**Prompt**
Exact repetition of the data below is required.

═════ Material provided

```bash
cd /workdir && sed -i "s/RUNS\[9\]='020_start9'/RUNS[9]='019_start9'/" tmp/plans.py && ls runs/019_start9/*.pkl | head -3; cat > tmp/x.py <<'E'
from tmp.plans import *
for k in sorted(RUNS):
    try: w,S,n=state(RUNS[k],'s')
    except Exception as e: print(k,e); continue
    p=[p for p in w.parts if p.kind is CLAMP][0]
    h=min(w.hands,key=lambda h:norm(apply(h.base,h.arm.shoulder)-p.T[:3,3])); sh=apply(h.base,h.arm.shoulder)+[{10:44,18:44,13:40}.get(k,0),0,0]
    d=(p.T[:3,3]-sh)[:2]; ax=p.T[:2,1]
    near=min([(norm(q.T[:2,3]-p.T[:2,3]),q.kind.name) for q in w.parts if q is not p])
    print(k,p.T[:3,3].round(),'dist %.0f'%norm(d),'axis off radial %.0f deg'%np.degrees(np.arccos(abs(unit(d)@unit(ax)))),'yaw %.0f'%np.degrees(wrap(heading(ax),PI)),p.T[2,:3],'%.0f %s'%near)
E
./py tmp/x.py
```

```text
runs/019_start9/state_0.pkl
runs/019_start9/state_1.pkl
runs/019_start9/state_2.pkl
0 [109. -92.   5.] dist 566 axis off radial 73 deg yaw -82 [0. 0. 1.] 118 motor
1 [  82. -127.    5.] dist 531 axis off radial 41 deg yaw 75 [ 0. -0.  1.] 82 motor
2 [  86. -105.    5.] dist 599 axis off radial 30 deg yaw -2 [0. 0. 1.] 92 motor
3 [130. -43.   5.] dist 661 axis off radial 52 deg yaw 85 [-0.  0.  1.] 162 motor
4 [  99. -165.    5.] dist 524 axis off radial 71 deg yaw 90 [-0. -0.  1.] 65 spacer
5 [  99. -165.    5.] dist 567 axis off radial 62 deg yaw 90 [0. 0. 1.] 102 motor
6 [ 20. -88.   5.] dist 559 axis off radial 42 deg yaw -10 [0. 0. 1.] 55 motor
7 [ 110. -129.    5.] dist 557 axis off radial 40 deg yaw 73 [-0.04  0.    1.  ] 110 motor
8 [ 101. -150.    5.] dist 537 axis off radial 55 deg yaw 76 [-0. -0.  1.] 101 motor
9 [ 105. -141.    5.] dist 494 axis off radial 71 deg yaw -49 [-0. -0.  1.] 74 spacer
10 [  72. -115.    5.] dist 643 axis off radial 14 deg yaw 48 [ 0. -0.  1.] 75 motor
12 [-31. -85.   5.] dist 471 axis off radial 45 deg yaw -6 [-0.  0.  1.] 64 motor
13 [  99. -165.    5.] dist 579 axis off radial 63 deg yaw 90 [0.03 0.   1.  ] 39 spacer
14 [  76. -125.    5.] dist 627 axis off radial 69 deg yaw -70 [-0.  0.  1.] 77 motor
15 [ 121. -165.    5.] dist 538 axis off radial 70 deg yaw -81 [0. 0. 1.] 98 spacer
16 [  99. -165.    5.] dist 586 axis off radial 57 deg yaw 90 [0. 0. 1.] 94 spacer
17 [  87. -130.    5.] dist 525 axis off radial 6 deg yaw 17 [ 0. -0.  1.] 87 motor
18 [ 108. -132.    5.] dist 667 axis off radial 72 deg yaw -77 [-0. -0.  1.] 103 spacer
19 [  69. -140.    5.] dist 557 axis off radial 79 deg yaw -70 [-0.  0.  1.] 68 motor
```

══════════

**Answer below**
```bash
cd /workdir && sed -i "s/RUNS\[9\]='020_start9'/RUNS[9]='019_start9'/" tmp/plans.py && ls runs/019_start9/*.pkl | head -3; cat > tmp/x.py <<'E'
from tmp.plans import *
for k in sorted(RUNS):
    try: w,S,n=state(RUNS[k],'s')
    except Exception as e: print(k,e); continue
    p=[p for p in w.parts if p.kind is CLAMP][0]
    h=min(w.hands,key=lambda h:norm(apply(h.base,h.arm.shoulder)-p.T[:3,3])); sh=apply(h.base,h.arm.shoulder)+[{10:44,18:44,13:40}.get(k,0),0,0]
    d=(p.T[:3,3]-sh)[:2]; ax=p.T[:2,1]
    near=min([(norm(q.T[:2,3]-p.T[:2,3]),q.kind.name) for q in w.parts if q is not p])
    print(k,p.T[:3,3].round(),'dist %.0f'%norm(d),'axis off radial %.0f deg'%np.degrees(np.arccos(abs(unit(d)@unit(ax)))),'yaw %.0f'%np.degrees(wrap(heading(ax),PI)),p.T[2,:3],'%.0f %s'%near)
E
./py tmp/x.py
```

```text
runs/019_start9/state_0.pkl
runs/019_start9/state_1.pkl
runs/019_start9/state_2.pkl
0 [109. -92.   5.] dist 566 axis off radial 73 deg yaw -82 [0. 0. 1.] 118 motor
1 [  82. -127.    5.] dist 531 axis off radial 41 deg yaw 75 [ 0. -0.  1.] 82 motor
2 [  86. -105.    5.] dist 599 axis off radial 30 deg yaw -2 [0. 0. 1.] 92 motor
3 [130. -43.   5.] dist 661 axis off radial 52 deg yaw 85 [-0.  0.  1.] 162 motor
4 [  99. -165.    5.] dist 524 axis off radial 71 deg yaw 90 [-0. -0.  1.] 65 spacer
5 [  99. -165.    5.] dist 567 axis off radial 62 deg yaw 90 [0. 0. 1.] 102 motor
6 [ 20. -88.   5.] dist 559 axis off radial 42 deg yaw -10 [0. 0. 1.] 55 motor
7 [ 110. -129.    5.] dist 557 axis off radial 40 deg yaw 73 [-0.04  0.    1.  ] 110 motor
8 [ 101. -150.    5.] dist 537 axis off radial 55 deg yaw 76 [-0. -0.  1.] 101 motor
9 [ 105. -141.    5.] dist 494 axis off radial 71 deg yaw -49 [-0. -0.  1.] 74 spacer
10 [  72. -115.    5.] dist 643 axis off radial 14 deg yaw 48 [ 0. -0.  1.] 75 motor
12 [-31. -85.   5.] dist 471 axis off radial 45 deg yaw -6 [-0.  0.  1.] 64 motor
13 [  99. -165.    5.] dist 579 axis off radial 63 deg yaw 90 [0.03 0.   1.  ] 39 spacer
14 [  76. -125.    5.] dist 627 axis off radial 69 deg yaw -70 [-0.  0.  1.] 77 motor
15 [ 121. -165.    5.] dist 538 axis off radial 70 deg yaw -81 [0. 0. 1.] 98 spacer
16 [  99. -165.    5.] dist 586 axis off radial 57 deg yaw 90 [0. 0. 1.] 94 spacer
17 [  87. -130.    5.] dist 525 axis off radial 6 deg yaw 17 [ 0. -0.  1.] 87 motor
18 [ 108. -132.    5.] dist 667 axis off radial 72 deg yaw -77 [-0. -0.  1.] 103 spacer
19 [  69. -140.    5.] dist 557 axis off radial 79 deg yaw -70 [-0.  0.  1.] 68 motor
```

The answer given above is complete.